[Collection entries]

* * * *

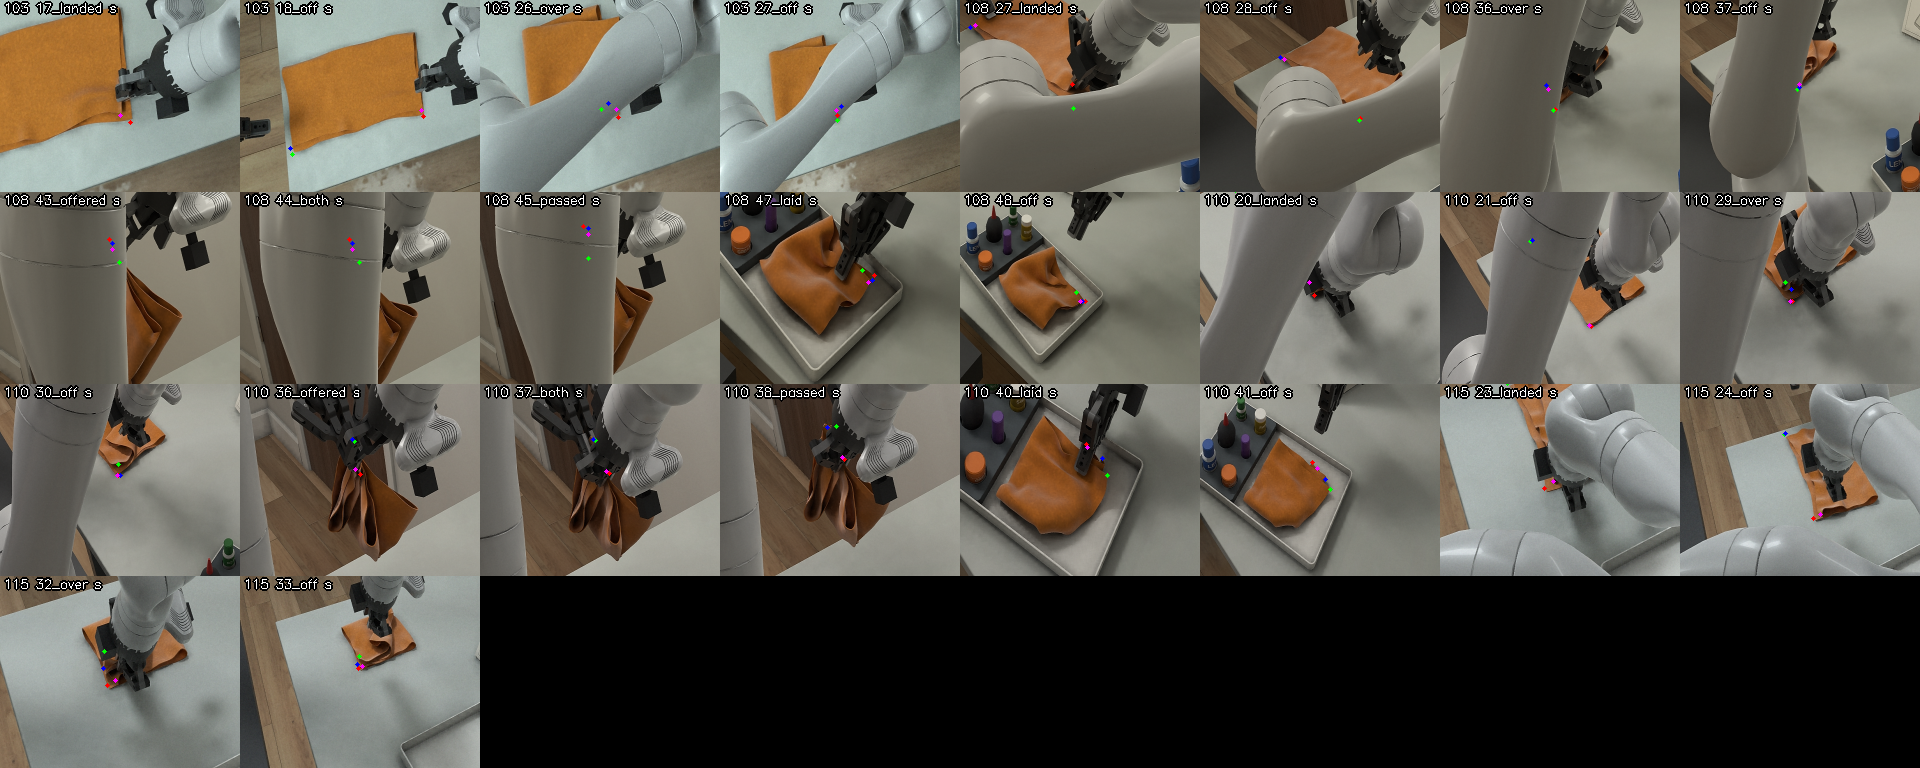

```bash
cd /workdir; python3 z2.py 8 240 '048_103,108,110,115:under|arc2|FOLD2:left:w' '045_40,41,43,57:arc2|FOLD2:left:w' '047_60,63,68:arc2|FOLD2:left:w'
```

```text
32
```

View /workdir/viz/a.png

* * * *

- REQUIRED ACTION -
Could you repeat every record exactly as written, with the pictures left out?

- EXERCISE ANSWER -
```bash
cd /workdir; python3 z2.py 8 240 '048_103,108,110,115:under|arc2|FOLD2:left:w' '045_40,41,43,57:arc2|FOLD2:left:w' '047_60,63,68:arc2|FOLD2:left:w'
```

```text
32
```

View /workdir/viz/a.png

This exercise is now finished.